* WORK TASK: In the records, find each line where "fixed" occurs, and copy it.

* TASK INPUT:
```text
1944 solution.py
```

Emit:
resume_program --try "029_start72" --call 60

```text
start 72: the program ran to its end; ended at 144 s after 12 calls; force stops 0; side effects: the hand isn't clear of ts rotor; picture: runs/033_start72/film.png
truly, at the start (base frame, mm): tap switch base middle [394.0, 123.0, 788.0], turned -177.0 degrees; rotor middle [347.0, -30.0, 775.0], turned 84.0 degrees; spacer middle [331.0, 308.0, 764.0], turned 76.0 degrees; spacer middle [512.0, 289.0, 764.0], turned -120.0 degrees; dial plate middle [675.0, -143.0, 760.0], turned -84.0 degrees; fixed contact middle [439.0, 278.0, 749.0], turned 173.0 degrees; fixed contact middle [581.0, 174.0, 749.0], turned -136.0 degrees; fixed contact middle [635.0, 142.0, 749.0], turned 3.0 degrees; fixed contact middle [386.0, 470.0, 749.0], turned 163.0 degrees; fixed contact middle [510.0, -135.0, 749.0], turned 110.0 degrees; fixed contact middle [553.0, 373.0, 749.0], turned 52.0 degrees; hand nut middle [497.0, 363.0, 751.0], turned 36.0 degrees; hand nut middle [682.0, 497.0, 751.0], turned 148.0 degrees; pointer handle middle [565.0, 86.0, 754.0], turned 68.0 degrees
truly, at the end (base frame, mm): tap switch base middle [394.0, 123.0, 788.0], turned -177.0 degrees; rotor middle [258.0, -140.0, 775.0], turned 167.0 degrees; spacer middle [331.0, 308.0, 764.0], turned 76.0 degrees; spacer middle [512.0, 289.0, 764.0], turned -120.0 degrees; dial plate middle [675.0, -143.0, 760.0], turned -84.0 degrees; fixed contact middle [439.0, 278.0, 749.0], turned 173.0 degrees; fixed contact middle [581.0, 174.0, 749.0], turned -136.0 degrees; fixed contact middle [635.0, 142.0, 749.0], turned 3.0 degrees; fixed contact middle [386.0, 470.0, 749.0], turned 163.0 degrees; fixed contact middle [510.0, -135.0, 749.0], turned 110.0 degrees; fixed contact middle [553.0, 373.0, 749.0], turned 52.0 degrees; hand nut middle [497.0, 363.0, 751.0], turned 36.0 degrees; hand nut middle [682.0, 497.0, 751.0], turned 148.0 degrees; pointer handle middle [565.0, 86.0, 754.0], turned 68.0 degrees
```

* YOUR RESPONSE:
truly, at the start (base frame, mm): tap switch base middle [394.0, 123.0, 788.0], turned -177.0 degrees; rotor middle [347.0, -30.0, 775.0], turned 84.0 degrees; spacer middle [331.0, 308.0, 764.0], turned 76.0 degrees; spacer middle [512.0, 289.0, 764.0], turned -120.0 degrees; dial plate middle [675.0, -143.0, 760.0], turned -84.0 degrees; fixed contact middle [439.0, 278.0, 749.0], turned 173.0 degrees; fixed contact middle [581.0, 174.0, 749.0], turned -136.0 degrees; fixed contact middle [635.0, 142.0, 749.0], turned 3.0 degrees; fixed contact middle [386.0, 470.0, 749.0], turned 163.0 degrees; fixed contact middle [510.0, -135.0, 749.0], turned 110.0 degrees; fixed contact middle [553.0, 373.0, 749.0], turned 52.0 degrees; hand nut middle [497.0, 363.0, 751.0], turned 36.0 degrees; hand nut middle [682.0, 497.0, 751.0], turned 148.0 degrees; pointer handle middle [565.0, 86.0, 754.0], turned 68.0 degrees
truly, at the end (base frame, mm): tap switch base middle [394.0, 123.0, 788.0], turned -177.0 degrees; rotor middle [258.0, -140.0, 775.0], turned 167.0 degrees; spacer middle [331.0, 308.0, 764.0], turned 76.0 degrees; spacer middle [512.0, 289.0, 764.0], turned -120.0 degrees; dial plate middle [675.0, -143.0, 760.0], turned -84.0 degrees; fixed contact middle [439.0, 278.0, 749.0], turned 173.0 degrees; fixed contact middle [581.0, 174.0, 749.0], turned -136.0 degrees; fixed contact middle [635.0, 142.0, 749.0], turned 3.0 degrees; fixed contact middle [386.0, 470.0, 749.0], turned 163.0 degrees; fixed contact middle [510.0, -135.0, 749.0], turned 110.0 degrees; fixed contact middle [553.0, 373.0, 749.0], turned 52.0 degrees; hand nut middle [497.0, 363.0, 751.0], turned 36.0 degrees; hand nut middle [682.0, 497.0, 751.0], turned 148.0 degrees; pointer handle middle [565.0, 86.0, 754.0], turned 68.0 degrees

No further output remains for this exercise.